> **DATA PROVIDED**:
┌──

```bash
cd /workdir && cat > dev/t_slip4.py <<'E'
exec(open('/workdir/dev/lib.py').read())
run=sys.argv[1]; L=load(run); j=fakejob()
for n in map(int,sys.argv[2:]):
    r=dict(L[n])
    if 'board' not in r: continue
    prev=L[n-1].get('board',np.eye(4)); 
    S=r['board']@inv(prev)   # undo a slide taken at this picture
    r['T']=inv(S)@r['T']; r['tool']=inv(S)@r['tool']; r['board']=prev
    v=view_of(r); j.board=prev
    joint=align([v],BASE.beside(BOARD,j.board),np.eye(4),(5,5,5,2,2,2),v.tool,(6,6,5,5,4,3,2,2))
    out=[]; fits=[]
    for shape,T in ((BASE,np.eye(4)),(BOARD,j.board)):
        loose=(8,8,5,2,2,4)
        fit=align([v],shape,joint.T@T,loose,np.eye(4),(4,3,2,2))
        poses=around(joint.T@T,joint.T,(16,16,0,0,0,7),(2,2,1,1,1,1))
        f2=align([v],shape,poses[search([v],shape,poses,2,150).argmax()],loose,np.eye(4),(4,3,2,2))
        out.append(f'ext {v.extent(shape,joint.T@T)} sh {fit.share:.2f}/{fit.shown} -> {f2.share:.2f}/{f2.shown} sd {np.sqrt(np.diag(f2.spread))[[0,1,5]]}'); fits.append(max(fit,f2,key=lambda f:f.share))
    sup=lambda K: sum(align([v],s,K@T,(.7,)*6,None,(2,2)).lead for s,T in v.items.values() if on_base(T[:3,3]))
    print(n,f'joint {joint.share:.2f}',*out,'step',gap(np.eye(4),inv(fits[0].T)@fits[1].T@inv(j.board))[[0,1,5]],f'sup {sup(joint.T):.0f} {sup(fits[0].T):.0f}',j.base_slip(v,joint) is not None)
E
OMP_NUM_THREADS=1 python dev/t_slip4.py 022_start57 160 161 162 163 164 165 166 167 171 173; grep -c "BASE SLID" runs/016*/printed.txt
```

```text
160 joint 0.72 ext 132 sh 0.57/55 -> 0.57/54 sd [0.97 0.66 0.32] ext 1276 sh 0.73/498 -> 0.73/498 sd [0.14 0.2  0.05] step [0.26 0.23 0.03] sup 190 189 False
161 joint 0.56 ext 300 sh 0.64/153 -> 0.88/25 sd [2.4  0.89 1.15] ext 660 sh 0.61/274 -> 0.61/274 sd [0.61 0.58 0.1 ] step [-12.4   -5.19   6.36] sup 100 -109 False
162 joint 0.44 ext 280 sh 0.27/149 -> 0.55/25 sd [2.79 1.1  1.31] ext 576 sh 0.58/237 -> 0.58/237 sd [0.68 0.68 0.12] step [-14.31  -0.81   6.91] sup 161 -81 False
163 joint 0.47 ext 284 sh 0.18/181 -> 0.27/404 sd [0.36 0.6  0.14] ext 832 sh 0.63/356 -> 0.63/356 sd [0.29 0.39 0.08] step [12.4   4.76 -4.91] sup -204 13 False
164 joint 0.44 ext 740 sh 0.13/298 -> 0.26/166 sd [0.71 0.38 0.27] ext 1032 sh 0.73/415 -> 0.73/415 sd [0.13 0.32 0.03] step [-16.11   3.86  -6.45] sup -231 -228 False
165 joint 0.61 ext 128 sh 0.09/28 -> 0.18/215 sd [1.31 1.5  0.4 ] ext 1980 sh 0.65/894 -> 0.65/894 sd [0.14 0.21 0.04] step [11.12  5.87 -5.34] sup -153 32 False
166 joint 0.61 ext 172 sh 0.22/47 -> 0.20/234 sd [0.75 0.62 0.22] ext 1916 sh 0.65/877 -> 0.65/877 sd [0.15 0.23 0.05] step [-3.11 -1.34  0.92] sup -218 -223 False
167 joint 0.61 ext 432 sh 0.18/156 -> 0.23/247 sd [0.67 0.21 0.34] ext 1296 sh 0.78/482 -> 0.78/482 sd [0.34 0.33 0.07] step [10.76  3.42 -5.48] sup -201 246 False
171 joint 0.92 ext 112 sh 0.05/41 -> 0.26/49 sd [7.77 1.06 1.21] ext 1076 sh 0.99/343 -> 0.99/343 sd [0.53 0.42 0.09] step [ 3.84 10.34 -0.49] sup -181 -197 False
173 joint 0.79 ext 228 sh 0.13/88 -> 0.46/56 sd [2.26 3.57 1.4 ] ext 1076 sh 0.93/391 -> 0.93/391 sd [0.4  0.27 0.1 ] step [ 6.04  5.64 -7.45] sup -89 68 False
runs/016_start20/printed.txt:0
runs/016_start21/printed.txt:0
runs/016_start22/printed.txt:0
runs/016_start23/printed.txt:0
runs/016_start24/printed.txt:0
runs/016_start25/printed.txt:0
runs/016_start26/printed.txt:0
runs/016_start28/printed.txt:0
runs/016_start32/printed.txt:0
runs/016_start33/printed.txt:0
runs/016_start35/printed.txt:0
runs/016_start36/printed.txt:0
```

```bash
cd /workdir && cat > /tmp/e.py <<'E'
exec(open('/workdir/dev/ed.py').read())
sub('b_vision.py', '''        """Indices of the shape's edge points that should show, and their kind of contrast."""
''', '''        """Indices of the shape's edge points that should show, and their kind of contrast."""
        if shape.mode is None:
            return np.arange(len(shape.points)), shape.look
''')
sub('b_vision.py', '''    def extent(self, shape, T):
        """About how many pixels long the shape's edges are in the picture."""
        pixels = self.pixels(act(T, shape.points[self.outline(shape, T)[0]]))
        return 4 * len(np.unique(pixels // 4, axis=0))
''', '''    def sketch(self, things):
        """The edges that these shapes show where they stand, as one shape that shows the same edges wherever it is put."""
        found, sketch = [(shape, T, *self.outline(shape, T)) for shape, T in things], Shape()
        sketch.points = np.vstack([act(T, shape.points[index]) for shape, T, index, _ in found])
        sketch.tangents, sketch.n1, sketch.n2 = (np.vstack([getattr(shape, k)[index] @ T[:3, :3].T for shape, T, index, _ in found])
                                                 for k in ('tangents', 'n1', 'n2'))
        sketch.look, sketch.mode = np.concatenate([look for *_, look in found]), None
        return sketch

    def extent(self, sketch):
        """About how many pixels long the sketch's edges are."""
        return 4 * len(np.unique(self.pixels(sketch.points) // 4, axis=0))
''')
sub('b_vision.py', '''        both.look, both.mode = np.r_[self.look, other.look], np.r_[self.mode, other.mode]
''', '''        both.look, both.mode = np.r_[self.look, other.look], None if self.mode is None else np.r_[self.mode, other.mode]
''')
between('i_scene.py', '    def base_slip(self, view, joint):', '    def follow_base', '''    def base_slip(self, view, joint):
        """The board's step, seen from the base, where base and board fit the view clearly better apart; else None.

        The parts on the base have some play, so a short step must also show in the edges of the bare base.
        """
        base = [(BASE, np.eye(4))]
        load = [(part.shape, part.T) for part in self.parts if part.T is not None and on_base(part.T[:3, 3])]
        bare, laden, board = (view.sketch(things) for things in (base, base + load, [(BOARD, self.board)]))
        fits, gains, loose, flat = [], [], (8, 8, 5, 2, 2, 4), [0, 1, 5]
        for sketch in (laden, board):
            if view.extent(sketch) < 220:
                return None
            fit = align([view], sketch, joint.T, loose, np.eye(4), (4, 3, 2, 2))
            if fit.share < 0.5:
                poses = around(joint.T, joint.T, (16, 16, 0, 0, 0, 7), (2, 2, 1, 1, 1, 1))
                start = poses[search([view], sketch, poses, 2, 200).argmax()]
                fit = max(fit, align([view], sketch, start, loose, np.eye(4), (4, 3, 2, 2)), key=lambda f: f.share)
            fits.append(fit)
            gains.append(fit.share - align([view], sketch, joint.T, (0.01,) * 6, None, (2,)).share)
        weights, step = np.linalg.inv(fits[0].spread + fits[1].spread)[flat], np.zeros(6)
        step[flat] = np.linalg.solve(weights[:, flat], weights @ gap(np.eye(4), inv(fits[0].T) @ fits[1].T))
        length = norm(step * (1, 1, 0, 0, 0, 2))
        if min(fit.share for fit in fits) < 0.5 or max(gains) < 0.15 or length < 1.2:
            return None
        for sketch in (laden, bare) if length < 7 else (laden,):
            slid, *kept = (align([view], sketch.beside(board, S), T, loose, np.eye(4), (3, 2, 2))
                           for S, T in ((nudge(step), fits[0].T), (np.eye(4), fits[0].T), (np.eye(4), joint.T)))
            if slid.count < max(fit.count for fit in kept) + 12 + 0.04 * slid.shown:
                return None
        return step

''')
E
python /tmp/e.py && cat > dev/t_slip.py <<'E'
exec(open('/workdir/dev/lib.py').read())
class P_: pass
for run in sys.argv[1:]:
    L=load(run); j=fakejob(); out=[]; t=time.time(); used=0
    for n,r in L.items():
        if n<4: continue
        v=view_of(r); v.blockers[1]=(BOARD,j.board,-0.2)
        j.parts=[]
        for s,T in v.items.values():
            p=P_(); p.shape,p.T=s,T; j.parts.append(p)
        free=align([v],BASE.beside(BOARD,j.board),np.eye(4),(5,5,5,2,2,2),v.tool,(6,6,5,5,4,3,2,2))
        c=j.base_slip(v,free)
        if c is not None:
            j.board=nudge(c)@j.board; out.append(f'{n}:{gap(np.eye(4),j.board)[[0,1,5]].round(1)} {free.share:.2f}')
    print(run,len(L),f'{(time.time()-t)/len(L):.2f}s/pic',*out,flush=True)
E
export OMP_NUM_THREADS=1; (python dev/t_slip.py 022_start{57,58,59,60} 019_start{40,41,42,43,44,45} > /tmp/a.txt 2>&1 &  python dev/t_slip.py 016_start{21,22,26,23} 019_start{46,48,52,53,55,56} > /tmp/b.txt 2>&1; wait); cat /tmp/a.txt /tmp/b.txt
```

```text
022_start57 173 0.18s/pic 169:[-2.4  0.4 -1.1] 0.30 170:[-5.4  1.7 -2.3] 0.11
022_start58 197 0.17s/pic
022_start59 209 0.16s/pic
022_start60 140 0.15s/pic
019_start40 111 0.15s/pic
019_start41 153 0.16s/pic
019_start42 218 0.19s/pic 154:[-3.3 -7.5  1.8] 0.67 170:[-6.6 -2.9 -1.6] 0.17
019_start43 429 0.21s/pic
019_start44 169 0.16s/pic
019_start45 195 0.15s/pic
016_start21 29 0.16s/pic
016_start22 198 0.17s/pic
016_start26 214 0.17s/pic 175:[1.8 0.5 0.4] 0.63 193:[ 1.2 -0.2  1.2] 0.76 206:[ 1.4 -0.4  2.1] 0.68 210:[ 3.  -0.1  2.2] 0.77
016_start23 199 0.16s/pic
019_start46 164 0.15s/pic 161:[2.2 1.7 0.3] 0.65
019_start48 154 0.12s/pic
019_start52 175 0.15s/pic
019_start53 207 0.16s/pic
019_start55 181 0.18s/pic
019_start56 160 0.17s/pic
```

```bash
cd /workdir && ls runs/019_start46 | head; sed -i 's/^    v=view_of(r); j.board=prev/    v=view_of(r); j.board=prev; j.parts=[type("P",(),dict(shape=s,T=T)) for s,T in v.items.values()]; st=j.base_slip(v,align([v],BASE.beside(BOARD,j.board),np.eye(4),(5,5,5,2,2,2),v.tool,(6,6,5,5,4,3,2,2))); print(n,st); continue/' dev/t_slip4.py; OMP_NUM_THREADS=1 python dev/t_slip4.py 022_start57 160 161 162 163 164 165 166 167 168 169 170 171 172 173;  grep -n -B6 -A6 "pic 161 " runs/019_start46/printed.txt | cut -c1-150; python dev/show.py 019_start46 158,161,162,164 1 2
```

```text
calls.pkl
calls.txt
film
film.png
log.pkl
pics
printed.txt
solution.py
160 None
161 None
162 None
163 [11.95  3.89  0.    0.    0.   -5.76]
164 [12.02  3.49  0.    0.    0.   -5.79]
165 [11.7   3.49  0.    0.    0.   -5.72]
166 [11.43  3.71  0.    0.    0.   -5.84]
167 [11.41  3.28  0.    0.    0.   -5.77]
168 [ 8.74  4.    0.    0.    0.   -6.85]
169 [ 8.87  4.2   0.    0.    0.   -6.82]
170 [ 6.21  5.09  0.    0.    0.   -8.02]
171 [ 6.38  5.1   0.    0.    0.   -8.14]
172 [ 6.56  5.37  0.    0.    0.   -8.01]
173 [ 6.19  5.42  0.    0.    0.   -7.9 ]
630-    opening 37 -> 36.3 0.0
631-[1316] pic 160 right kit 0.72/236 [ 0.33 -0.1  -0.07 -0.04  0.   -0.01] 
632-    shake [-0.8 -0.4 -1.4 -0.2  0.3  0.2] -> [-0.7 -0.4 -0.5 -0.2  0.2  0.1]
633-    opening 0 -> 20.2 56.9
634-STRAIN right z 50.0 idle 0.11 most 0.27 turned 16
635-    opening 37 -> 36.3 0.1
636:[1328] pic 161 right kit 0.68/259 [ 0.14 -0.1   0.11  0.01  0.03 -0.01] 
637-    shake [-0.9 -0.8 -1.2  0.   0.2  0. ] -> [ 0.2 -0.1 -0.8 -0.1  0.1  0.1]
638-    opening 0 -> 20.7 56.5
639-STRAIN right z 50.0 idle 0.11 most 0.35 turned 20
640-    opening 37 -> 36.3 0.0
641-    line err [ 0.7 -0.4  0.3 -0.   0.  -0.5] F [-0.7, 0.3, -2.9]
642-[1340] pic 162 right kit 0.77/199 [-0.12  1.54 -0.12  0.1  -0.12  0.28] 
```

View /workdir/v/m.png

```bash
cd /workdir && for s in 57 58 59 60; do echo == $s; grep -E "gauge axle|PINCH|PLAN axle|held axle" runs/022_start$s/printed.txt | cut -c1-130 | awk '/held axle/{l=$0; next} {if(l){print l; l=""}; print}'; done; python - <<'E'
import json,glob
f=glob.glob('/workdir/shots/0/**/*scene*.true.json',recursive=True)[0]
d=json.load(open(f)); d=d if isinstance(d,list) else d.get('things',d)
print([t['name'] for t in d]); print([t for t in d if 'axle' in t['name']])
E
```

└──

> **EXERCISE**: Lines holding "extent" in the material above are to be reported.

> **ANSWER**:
        out.append(f'ext {v.extent(shape,joint.T@T)} sh {fit.share:.2f}/{fit.shown} -> {f2.share:.2f}/{f2.shown} sd {np.sqrt(np.diag(f2.spread))[[0,1,5]]}'); fits.append(max(fit,f2,key=lambda f:f.share))
sub('b_vision.py', '''    def extent(self, shape, T):
    def extent(self, sketch):
            if view.extent(sketch) < 220:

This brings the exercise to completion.